Hondaの4輪進出への道をつくったクルマ

S360・T360発表 / 1962

全製作所を巻き込んだ分散生産

4輪への進出は特振法案の動きによって、早期進出に踏み切らざるを得なかった。商品としての技術や品質面では期待に応えられたものの、生産技術や量産設備面では、基礎固めの不足を否定できなかった。

Hondaが、それまでに持っていた設備は2輪車用生産設備であり、4輪車への利用ができる設備は少なかった。既存部品メーカーをはじめとし、新規部品メーカーへのアプローチを行うとともに、社内設備の利用検討を行った。生産スペースも既存工場のレイアウトの見直しなどを行い、その捻出に当たった。

その結果、埼玉製作所(現、和光工場)がT360・S500のエンジン生産、およびT360の完成車生産をし、浜松製作所がS500の完成車生産を担当した。2機種の車台生産は鈴鹿製作所が担当し埼玉・浜松へ供給。デファレンシャルとトランスミッションの生産は、T360を埼玉製作所が、S500を浜松製作所が担当した。

本田は、1963年8月発行のホンダ社報93号で4輪車専用工場の建設に対する考えを次のように語っている。

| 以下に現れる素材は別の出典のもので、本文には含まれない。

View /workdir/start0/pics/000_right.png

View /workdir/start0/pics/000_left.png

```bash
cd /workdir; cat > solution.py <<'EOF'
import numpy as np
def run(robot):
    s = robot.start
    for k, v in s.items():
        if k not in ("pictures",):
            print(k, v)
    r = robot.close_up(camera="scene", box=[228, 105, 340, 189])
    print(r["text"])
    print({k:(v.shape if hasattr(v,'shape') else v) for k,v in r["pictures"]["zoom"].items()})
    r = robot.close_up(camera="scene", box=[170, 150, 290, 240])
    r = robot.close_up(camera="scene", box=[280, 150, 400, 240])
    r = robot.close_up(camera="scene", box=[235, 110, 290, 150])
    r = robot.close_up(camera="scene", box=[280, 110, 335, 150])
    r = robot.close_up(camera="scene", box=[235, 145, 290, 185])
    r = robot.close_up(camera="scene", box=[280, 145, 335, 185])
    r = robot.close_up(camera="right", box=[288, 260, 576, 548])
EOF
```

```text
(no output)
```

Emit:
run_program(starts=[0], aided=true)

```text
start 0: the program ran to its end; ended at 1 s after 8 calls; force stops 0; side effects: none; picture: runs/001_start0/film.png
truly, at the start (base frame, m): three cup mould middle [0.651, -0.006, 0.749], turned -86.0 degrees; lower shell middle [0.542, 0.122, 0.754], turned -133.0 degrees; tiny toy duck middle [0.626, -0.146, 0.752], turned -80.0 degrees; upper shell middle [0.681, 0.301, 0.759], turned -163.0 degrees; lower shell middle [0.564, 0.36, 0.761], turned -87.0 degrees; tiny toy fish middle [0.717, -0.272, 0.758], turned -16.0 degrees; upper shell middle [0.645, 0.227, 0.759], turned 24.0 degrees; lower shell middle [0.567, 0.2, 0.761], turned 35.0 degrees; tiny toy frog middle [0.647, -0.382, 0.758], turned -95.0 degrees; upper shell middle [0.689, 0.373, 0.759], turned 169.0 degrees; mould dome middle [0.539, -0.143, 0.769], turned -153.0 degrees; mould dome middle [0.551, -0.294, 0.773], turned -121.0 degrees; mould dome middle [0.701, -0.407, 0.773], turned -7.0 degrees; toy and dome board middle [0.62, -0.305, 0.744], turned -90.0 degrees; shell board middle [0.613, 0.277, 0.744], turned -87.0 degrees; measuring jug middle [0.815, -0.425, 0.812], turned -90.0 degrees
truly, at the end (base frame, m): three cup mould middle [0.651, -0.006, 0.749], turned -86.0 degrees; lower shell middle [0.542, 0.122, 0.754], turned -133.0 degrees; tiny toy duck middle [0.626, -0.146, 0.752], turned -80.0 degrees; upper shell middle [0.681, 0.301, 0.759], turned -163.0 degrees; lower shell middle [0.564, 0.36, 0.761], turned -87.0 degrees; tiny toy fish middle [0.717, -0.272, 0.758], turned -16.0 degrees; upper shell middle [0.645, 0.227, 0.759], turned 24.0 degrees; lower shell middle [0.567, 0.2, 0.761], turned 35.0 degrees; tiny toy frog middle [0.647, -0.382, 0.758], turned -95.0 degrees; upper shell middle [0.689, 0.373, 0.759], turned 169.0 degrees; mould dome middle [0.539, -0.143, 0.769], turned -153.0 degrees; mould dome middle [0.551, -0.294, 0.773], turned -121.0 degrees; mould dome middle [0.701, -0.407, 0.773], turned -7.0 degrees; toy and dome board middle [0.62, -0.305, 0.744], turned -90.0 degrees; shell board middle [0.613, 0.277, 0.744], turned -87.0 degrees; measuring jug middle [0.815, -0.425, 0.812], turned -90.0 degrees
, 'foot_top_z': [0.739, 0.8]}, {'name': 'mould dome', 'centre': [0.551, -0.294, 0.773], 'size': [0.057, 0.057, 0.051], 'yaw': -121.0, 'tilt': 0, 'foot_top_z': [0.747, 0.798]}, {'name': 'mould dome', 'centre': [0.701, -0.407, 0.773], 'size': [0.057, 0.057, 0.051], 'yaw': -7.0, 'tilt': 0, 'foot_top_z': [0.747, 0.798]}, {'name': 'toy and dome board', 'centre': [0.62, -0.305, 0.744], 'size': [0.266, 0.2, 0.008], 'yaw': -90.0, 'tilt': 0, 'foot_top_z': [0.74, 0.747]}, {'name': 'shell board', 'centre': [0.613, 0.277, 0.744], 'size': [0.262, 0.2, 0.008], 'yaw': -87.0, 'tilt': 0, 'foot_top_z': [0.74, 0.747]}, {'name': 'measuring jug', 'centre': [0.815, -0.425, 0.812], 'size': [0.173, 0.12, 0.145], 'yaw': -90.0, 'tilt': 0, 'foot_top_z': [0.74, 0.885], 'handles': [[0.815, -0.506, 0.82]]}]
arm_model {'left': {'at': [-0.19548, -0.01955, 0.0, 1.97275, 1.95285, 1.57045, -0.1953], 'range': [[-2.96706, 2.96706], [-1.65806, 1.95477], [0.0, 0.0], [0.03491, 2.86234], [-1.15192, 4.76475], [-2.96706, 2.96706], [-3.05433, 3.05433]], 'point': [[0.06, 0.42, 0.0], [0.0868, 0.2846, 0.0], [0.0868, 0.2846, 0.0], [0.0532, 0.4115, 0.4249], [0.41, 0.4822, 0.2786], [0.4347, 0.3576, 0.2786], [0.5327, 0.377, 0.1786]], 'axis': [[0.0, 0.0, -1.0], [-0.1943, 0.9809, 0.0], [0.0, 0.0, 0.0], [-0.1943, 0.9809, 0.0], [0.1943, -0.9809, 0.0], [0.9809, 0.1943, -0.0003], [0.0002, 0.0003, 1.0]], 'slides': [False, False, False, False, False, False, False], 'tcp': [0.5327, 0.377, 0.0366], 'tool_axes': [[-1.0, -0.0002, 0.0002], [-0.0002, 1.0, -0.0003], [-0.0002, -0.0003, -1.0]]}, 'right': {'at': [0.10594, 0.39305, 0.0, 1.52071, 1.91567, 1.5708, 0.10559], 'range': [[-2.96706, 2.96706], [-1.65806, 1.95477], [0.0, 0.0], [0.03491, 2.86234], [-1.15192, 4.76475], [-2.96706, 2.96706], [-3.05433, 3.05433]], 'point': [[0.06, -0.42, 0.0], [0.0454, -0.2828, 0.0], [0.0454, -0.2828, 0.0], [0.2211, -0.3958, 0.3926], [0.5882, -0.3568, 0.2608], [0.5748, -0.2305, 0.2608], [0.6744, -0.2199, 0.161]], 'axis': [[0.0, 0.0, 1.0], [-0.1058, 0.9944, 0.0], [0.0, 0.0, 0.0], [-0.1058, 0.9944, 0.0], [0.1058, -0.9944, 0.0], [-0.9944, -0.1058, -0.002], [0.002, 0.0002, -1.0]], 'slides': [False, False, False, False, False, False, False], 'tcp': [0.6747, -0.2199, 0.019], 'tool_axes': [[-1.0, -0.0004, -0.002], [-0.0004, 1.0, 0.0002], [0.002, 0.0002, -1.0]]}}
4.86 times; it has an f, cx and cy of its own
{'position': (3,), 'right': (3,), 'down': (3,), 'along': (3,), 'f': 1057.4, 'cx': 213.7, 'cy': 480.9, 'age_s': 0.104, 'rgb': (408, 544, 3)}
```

「今、日本の経済は安定しているというけれど、アメリカ経済の影響を非常に強く受けている。その国の中で、4輪ができた、これは良いということで、工場を建ててしまうということは、非常に危険だ。
(中略)
現在、浜松でスポーツカー、埼玉でトラックをやっているけれども、鈴鹿だって工機(現、ホンダエンジニアリング)だって、もちろん、浜松も埼玉も、全力を挙げて、現在もうかっているオートバイを、より以上にしっかりした基盤につくり上げると同時に、遊休機械を徹頭徹尾稼働させて、部品でも、プレスでもこれを徹底的に一元化して、絞って、現在の設備でできるだけのことを、みんなして努力してもらう。そうして、なるほど、これなら大丈夫だというときに、工場をつくらないと、いけないと思う。
(中略)
世界で1番の2輪メーカーになったんだから、この元をつぶしちゃいかん。そして、じっくりみんなして知恵を出し合って、今の4輪を育てなきゃいけない。カブを育てたときのように、"4輪のカブ"をつくってもらいたい」。

全製作所での分散生産体制には多くの苦労があり、効率的ではなかったが、その反面、収穫もあった。全製作所で4輪車生産に携わった人が出たこと、しかも、自分たちの手で問題を一つひとつ解決しながらやってきただけに、そこで身に付けたものは、非常に貴重であった。
特に拡大期における経験が、その後の狭山製作所(現、埼玉製作所狭山工場)の立ち上げや、鈴鹿製作所での4輪車生産のスムーズな立ち上げにつながったとも言える。